Las frutas que compré en el SúperMax, las traen de países muy distantes de Puerto Rico. Estas frutas demoran meses almacenadas en las embarcaciones. En el mar y en los puertos se torna amarilla su cáscara para luego ser depositadas en los estantes de los supermercados amarillas bananas por fuera y por dentro inmaduras. De verdad que es repugnante comerse un fruto vendido como maduro.  Y así, sin más, son comprados por los consumidores ingenuos. Las empresas de alimentos de importación nos engañan. Nos timan con los bonitos colores amarillos y rojos de las frutas que nos vienen añejas de California, Latinoamérica y de Asia. Si expandimos esta representación, podemos decir que los puertorriqueños no están hechos, que no están maduros, sus vidas corren a medio camino, a medio hacer. Es decir, que se desconoce a qué sabe nuestra vida completa cuando nos llegan los alimentos  medio hechos porque se consumen en un punto de deshielo.  Nuestra vida se malogra por la confianza ciega a los de afuera, a los frutos y artículos que deslumbran nuestros ojos mientras que hay carencia de ese acto político y crítico del consumidor.  En nuestro trópico los frutos se tiran, se ignoran.  No tenemos el coraje de conocerlos primero, de probarlos con provecho a nuestro bienestar.

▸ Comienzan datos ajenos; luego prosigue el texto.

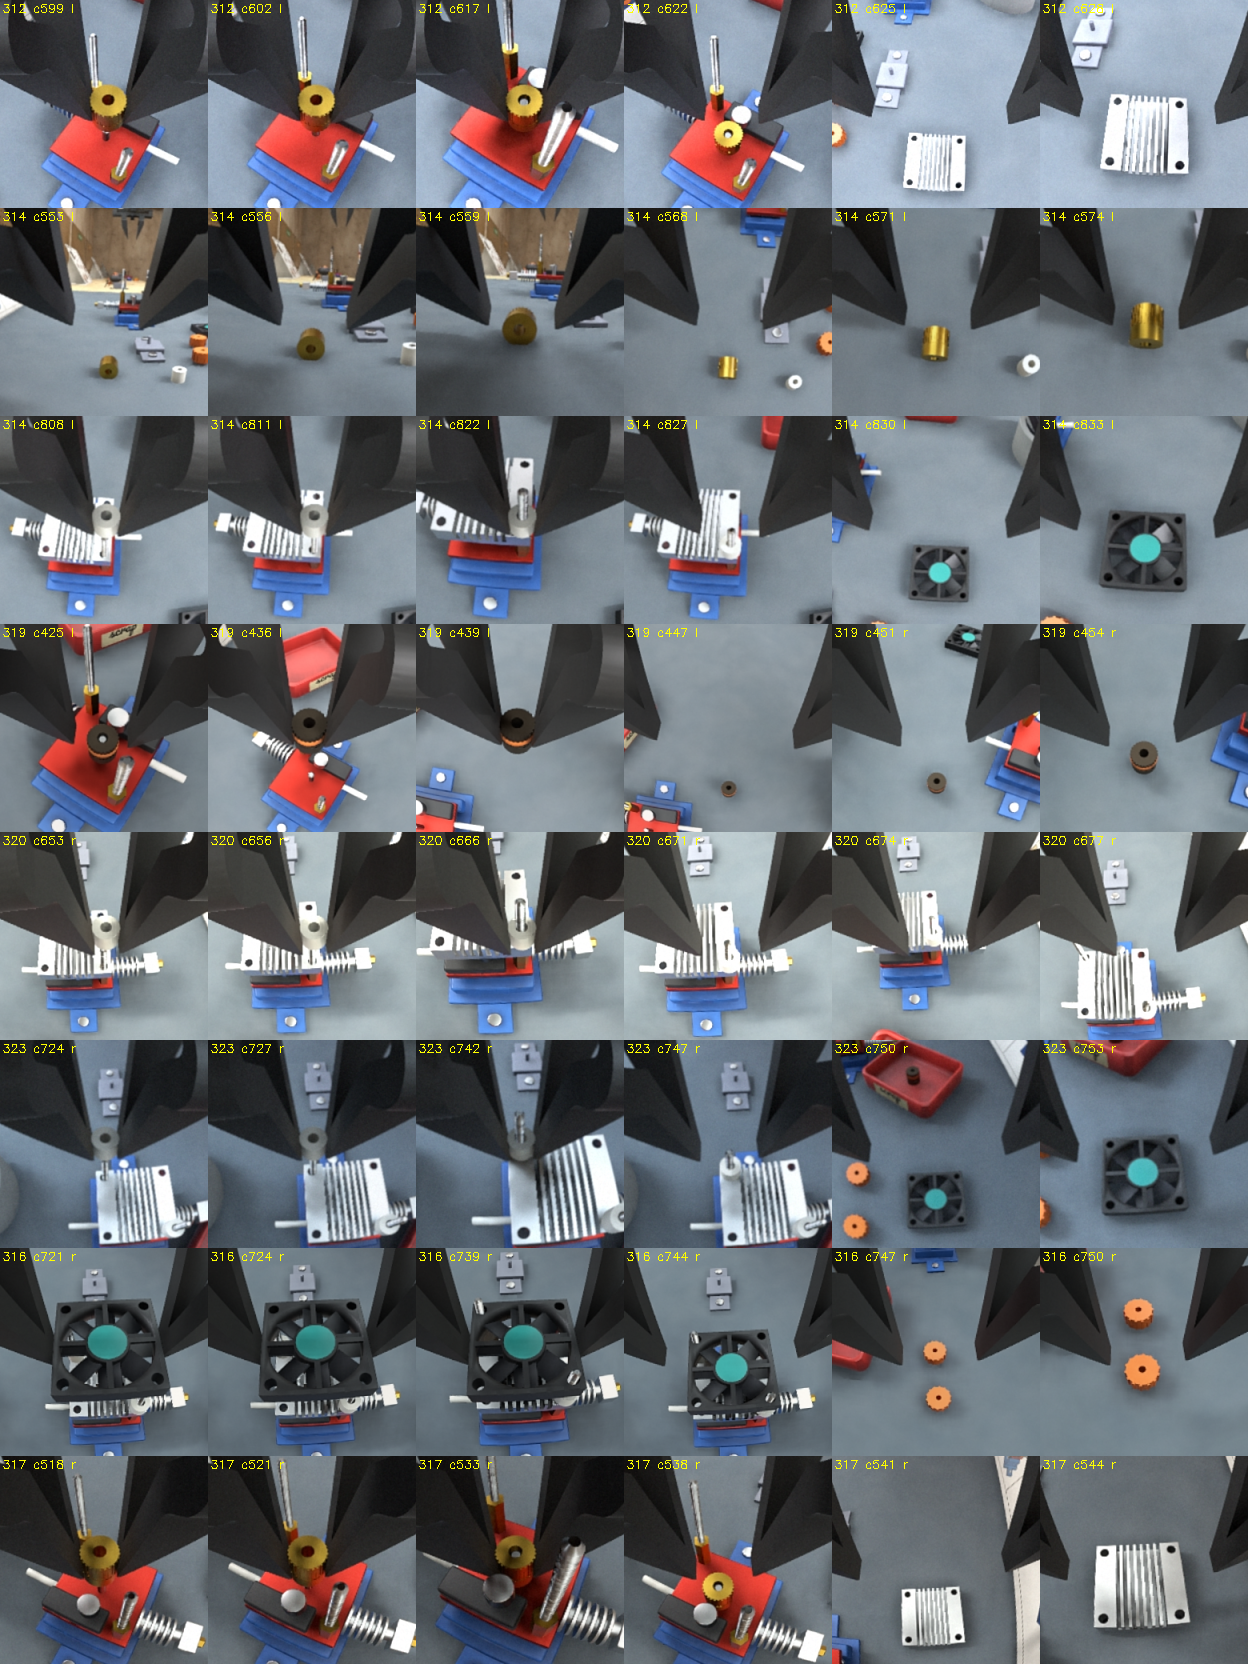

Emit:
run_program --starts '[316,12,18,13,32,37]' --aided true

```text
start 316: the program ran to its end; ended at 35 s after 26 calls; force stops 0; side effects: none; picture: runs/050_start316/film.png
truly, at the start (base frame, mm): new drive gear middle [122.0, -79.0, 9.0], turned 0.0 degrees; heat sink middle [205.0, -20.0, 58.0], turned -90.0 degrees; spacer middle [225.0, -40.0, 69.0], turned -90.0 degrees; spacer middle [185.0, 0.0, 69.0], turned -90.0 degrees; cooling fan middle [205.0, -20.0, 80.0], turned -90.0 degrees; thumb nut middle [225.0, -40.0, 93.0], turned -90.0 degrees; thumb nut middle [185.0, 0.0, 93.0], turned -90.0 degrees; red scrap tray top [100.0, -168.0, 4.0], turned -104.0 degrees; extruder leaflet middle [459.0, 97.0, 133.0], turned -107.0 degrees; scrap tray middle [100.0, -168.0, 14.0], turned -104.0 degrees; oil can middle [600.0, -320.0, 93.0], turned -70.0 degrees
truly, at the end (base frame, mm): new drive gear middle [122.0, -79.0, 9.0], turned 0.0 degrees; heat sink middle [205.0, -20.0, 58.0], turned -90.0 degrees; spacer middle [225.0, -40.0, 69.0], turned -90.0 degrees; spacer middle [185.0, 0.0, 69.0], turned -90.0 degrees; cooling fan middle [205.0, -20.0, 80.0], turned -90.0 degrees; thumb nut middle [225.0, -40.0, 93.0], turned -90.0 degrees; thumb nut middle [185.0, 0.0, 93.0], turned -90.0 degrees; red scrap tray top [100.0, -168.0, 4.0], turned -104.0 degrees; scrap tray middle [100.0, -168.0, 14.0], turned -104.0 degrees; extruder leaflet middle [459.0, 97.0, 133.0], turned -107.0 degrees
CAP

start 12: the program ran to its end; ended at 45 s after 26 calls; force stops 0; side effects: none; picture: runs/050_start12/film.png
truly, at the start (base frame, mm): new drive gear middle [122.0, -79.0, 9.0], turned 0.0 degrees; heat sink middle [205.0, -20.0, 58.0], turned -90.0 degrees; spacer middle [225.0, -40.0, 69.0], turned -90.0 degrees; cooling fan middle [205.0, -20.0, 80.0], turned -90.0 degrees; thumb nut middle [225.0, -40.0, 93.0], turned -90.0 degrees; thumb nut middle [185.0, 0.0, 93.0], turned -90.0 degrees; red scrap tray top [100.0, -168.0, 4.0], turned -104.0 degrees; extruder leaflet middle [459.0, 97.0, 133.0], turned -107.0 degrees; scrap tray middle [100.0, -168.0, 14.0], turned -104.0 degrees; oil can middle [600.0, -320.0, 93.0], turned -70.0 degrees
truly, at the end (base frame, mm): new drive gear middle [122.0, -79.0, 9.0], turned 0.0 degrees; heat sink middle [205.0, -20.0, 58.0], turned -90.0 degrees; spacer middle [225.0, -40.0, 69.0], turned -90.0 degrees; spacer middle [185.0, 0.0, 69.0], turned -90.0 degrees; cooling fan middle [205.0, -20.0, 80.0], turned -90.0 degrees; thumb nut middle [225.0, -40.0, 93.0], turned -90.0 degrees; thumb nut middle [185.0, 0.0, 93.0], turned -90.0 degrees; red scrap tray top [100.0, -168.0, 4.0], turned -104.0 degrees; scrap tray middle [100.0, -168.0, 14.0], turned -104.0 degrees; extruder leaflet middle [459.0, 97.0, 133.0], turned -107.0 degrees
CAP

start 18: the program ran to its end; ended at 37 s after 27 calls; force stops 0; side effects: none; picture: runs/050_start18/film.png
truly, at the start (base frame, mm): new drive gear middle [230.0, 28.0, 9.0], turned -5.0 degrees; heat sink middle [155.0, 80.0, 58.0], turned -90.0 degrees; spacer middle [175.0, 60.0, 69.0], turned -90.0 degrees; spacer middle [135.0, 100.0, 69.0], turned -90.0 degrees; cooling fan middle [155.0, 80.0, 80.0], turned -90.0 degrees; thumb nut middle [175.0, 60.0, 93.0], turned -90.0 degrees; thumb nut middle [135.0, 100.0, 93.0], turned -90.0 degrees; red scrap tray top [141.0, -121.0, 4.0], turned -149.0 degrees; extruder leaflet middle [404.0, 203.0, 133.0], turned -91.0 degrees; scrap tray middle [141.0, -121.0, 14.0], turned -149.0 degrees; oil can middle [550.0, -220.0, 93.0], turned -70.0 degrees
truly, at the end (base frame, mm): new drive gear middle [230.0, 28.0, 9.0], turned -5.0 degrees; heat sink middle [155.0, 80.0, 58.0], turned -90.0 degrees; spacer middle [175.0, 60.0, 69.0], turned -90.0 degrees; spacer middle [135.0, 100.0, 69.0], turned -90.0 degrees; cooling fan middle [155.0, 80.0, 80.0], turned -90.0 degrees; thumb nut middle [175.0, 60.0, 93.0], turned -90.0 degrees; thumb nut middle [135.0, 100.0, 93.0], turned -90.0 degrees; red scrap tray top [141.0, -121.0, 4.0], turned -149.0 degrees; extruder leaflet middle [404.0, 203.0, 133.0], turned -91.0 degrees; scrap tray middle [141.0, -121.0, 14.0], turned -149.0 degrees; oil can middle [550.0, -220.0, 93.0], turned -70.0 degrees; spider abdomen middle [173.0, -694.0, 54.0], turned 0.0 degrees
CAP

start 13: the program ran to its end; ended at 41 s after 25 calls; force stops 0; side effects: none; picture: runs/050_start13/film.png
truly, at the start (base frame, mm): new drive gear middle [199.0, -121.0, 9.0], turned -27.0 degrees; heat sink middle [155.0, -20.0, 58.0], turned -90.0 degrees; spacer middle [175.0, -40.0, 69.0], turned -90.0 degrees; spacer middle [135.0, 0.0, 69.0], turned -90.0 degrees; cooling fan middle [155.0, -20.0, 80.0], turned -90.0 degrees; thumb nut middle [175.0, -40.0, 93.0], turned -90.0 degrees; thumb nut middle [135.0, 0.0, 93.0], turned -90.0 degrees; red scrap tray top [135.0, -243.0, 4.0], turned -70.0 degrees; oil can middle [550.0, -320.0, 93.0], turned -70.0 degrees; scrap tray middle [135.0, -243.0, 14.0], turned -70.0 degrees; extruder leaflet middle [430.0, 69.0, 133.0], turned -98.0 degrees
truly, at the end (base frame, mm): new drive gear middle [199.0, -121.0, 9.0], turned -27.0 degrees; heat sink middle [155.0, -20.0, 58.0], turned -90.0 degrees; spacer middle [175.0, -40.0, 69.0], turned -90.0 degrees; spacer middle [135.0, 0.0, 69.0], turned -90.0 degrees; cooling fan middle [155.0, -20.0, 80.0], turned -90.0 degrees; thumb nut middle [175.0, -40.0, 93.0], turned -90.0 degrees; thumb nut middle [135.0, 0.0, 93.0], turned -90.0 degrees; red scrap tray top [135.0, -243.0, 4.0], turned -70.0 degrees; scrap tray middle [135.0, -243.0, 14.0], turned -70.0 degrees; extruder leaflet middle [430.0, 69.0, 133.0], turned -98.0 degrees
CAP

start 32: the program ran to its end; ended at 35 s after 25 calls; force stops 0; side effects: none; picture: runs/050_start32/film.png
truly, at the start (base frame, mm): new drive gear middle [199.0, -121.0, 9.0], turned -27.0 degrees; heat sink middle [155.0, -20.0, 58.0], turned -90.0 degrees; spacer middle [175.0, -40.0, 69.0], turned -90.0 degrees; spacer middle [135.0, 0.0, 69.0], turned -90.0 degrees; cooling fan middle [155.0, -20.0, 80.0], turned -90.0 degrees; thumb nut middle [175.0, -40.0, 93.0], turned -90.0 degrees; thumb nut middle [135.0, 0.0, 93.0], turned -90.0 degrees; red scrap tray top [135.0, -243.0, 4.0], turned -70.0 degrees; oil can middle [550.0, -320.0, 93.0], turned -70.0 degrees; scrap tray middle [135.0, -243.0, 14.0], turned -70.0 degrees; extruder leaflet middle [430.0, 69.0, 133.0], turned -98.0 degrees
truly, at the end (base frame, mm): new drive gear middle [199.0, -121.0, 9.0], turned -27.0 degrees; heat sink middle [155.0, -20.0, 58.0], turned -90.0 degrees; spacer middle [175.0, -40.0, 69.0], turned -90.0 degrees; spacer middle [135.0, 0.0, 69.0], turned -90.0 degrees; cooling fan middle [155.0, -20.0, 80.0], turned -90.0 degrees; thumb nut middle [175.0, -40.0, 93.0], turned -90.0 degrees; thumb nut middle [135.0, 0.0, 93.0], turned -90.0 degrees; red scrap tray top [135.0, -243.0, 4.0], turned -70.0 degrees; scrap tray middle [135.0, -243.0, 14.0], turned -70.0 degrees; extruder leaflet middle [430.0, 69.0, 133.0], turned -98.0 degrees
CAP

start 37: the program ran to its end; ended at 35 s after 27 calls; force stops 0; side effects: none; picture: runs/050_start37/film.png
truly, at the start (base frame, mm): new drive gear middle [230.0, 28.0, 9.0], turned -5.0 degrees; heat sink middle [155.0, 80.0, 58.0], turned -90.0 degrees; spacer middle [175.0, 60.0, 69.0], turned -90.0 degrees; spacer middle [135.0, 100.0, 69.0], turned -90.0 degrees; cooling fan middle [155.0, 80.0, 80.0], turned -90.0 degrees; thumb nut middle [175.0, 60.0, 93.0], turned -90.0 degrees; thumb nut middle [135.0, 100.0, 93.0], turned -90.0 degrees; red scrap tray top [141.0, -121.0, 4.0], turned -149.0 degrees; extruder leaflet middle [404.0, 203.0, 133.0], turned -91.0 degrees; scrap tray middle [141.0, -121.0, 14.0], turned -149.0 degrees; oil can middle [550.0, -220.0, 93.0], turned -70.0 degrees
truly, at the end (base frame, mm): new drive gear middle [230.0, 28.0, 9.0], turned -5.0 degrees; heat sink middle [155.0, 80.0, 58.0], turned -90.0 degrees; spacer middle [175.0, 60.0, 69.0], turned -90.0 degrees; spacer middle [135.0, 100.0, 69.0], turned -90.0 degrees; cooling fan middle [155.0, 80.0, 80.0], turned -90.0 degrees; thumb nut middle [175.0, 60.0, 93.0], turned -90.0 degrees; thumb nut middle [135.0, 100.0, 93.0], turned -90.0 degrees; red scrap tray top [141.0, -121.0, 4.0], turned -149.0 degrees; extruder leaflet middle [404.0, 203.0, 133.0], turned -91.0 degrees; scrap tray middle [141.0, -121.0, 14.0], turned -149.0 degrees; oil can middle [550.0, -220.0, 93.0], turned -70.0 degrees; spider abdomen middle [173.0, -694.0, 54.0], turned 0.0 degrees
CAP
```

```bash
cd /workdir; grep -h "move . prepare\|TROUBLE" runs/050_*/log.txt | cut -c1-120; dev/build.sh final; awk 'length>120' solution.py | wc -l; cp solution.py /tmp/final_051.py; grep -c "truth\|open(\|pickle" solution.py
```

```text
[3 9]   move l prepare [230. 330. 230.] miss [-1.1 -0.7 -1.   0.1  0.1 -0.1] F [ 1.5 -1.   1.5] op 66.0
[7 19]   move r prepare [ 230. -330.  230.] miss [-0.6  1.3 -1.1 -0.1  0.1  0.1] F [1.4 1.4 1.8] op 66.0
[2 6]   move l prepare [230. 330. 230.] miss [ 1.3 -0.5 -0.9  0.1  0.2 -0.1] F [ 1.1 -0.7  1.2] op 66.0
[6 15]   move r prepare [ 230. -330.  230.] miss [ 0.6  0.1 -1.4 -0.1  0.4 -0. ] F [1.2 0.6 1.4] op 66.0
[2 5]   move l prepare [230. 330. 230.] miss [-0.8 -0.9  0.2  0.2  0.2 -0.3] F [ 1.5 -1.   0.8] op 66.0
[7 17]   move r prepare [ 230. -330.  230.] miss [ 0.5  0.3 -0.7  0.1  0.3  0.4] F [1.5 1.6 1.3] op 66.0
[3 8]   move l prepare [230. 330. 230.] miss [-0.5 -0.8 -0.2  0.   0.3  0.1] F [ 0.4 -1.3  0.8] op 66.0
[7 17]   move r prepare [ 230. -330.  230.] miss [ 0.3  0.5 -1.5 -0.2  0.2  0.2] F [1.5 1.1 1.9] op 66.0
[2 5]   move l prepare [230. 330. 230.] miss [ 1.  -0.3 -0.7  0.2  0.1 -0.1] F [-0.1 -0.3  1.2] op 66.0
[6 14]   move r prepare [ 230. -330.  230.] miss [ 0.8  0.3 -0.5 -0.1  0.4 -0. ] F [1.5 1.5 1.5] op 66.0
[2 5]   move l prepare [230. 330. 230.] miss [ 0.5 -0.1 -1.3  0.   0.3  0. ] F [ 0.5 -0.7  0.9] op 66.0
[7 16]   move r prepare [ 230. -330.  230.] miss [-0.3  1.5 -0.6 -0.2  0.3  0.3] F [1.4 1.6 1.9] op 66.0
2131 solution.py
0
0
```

Yo quedé mal con el cínico de la calle, mi acto de generosidad no tuvo fruto, me siento culpable. El rechazo que me hizo fue justificable por muchas razones que no voy a mencionar aquí. Ya Uds. se podrán imaginar, no hay más que agregar. Lo verde y amargo no sabe bien aunque se tenga una mordida de hambre trasnochada.  El indigente se sintió estafado por mí.  Y de ahí fue que salió ese grito espectral: “Hijo de puta el guineo está verde”. Es una frase dicha sin tiempo para enviar finuras a las misericordias accidentadas que pasan en la calle. “Aparta de mí este cáliz,  Señor  mío”.  Y apresurando el paso, doblé por la calle lateral que hace esquina con al restaurante Bebos, siempre a tope de clientes felices de estar hambrientos. Ya me distanciaba de la calle Loíza pero aún se escuchaban las maldiciones que me echaba, a grito partido, el pordiosero de la Loíza como un perro con rabia. Para mi tranquilidad,  me interné en la calle San Jorge, pasando por la iglesia me persigno ante la Patrona del barrio y finalmente, desaparecieron las furias maléficas que me condenaron a los infiernos.